A
male
age
41-50,
anonymous
writes: Well, I was with my now ex for a little over 3 years before we split. We split last year for 4 months an got back together. This time its been a year an I have been patient with her. We broke up for stupid reasons an in the beginning we would talk and then she would curse me out. I did the same an eventually I let go. We had a talk an she told me she never stopped loving me. I blew it off until our son was sick one night an she had plans to go out an her mom wouldn't watch him. So she asked to sleep at my house w him when I get off work. So they came and he was fine. She told me she didn't love me an then wouldn't leave the next day until I left for work. It went on for a few weeks until she said shes been playing the field but hasn't slept w anyone or taken my son near any guys. A few minutes later she says she only said it so I would get over her.
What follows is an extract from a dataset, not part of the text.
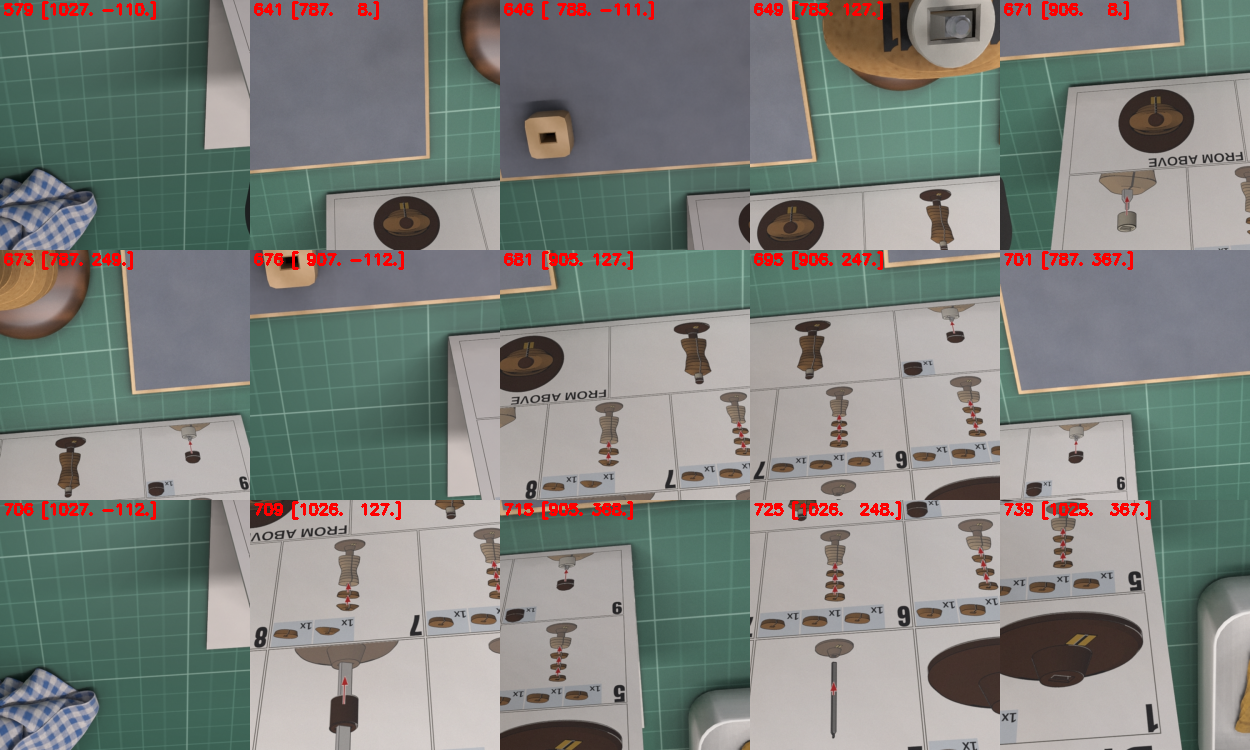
I finally said I had enough and wont take her calls an messages about stupid things. My son told her about a bee little boy moving in. She took it as someone was moving in w me and called 3 times and then texted me asking me. I told her I didn't need to explain it but explained a girl and her son were moving in. she responded being childish saying "maybe you'll get a gf out of it". I told her to stop being childish an leave me be. So a few days pass and she comes to pick him up Bc I had to work in the morning and she tries to strike up a convo with me. I ignored her and she was trying still. So I told her to stop talking to me. She leaves with our son and a few minutes later she tells me I lied about a day off and called me names. I proved her wrong an she shut up. I know I love her. But I don't know what to think. Her family always hated me so I know they play a role. I know I'm better off without her but I would deal w it for my son. Is it normal that a year later I still entertain and remain faithful? When I tell her what I do isn't her business she gets mad and tells me to leave her alone. I haven't called or messaged her in months, only replies to her. Does she still love me? Will it be awkward to even think we could get past over a year apart?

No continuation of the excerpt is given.